L’impôt ne décourage pas d’innover

En France, ailleurs en Europe et aux Etats-Unis, des mesures fiscales comme outil de lutte contre les inégalités font de nouveau grand débat. L’attractivité politique de la taxation des hauts revenus ou de la richesse est évidente, mais elle a des inconvénients. Certains impôts rapportent peu à l’Etat, car le nombre de personnes éligibles est faible ; il est facile d’échapper à d’autres grâce à l’évasion fiscale ; d’autres enfin peuvent décourager des activités économiques efficaces ou innovatrices dont bénéficie l’ensemble de la société.

Ce dernier point a toujours été difficile à évaluer de façon empirique. Sans preuves sur la réalité des comportements des innovateurs face à l’impôt, comment trancher le débat entre ceux qui prônent une augmentation de la taxation et ceux qui craignent ses éventuels effets contre-productifs ?

Une étude américaine nous aide à comprendre certains de ces enjeux (« Do Tax Cuts Produce More Einsteins ? The Impact of Financial Incentives versus Exposure to Innovation on the Supply of Inventors », par Alexander M. Bell, Raj Chetty, Xavier Jaravel, Neviana Petkova et John van Reenen, NBER Working Paper n° 25493).

La distribution de revenus entre inventeurs est asymétrique

Cette étude est le fruit d’un énorme travail empirique qui a consisté à croiser des informations sur l’activité scientifique de 1,2 million de détenteurs de brevets et des informations tirées de leurs déclarations fiscales, afin d’éclairer la relation entre les revenus de ces « inventeurs » et leur activité innovatrice.

Le premier constat des auteurs est que la distribution de revenus entre inventeurs est très asymétrique : le 1 % des plus riches gagne 22 % du total des revenus. Ensuite, ces revenus sont très fortement corrélés avec le nombre de citations par brevet dans les revues académiques et techniques, ce qui semble indiquer que la valeur sociale des inventions est relativement bien récompensée par les revenus de leurs inventeurs.
Les auteurs ajoutent que les inventeurs sont en moyenne plus productifs à l’âge d’environ 38 ans, et que leurs revenus augmentent déjà de manière importante avant l’obtention de leurs brevets. Ces revenus sont issus d’un ensemble d’activités commerciales et économiques, et pas seulement des brevets en question : les droits d’auteur constituent un faible pourcentage du montant global.

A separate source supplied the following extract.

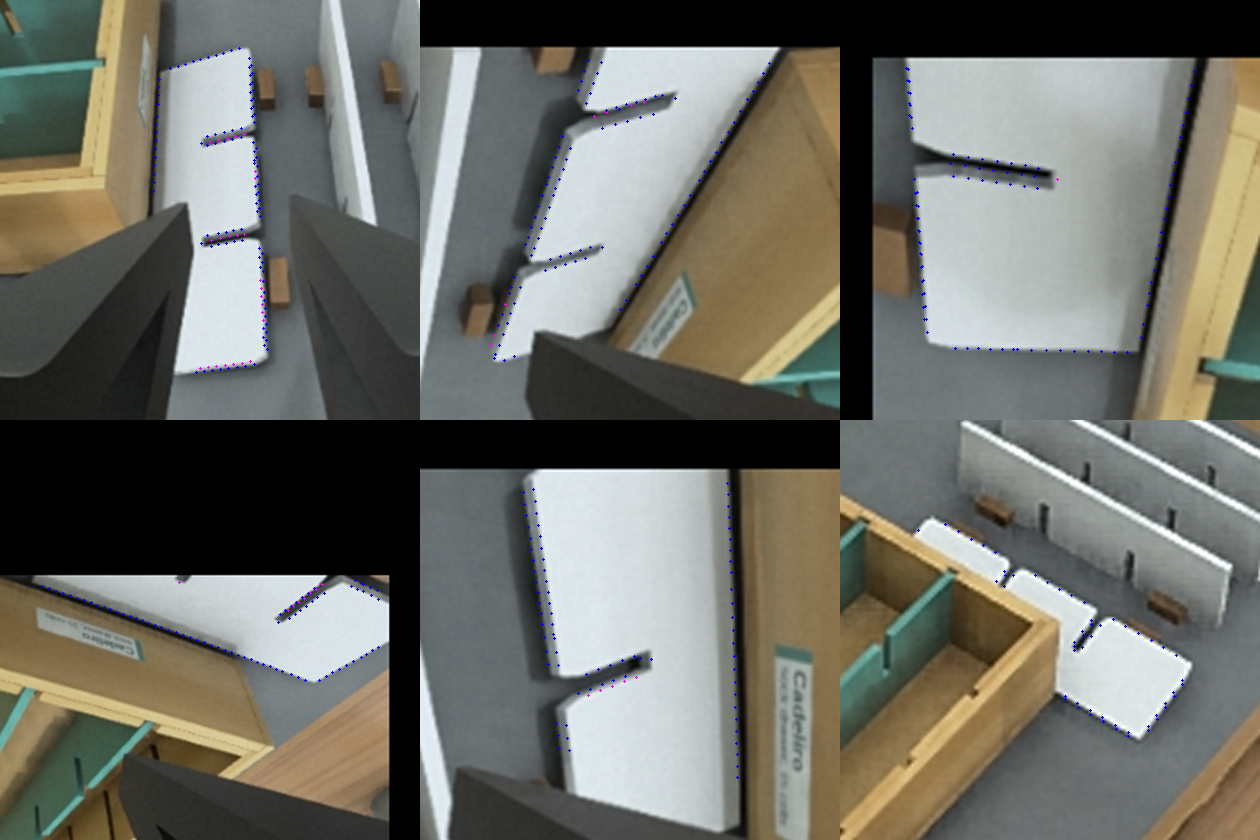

Ces observations semblent indiquer que le risque de voir une augmentation d’impôts décourager des innovations importantes est faible. Celles-ci proviennent en effet d’un petit sous-ensemble d’inventeurs qui sont déjà très bien récompensés, et qui seraient encore très aisés même s’ils payaient beaucoup plus d’impôts.

Capacité des entreprises à mettre en œuvre les inventions

Dans une étude précédente, les mêmes auteurs avaient démontré que la probabilité qu’un individu devienne inventeur est très influencée par l’environnement dans lequel il a vécu dans sa jeunesse. En particulier, les personnes qui emménagent pendant leur jeunesse dans des quartiers habités par d’autres inventeurs voient très sensiblement augmenter la probabilité de devenir inventeurs à leur tour.

On peut en déduire que beaucoup d’individus n’arrivent jamais à réaliser leur potentiel d’innovateur en raison d’un manque de soutien dans leur environnement social ou scolaire. Ce qui conduit les auteurs à conclure que, pour encourager l’innovation, il est plus efficace de veiller à la création d’un tel environnement que de mettre en place des incitations fiscales.

Certes, la productivité de la société dépend non seulement des inventions, mais aussi de la capacité des entreprises à les mettre en œuvre. Il est possible que les impôts puissent décourager la diffusion des innovations, bien qu’ils n’aient pas d’impact majeur sur leur création. Mais, à ce jour, il apparaît que l’effet de découragement que l’on pourrait craindre d’une augmentation des impôts sur le niveau d’innovation économique n’est pas confirmé par les preuves disponibles.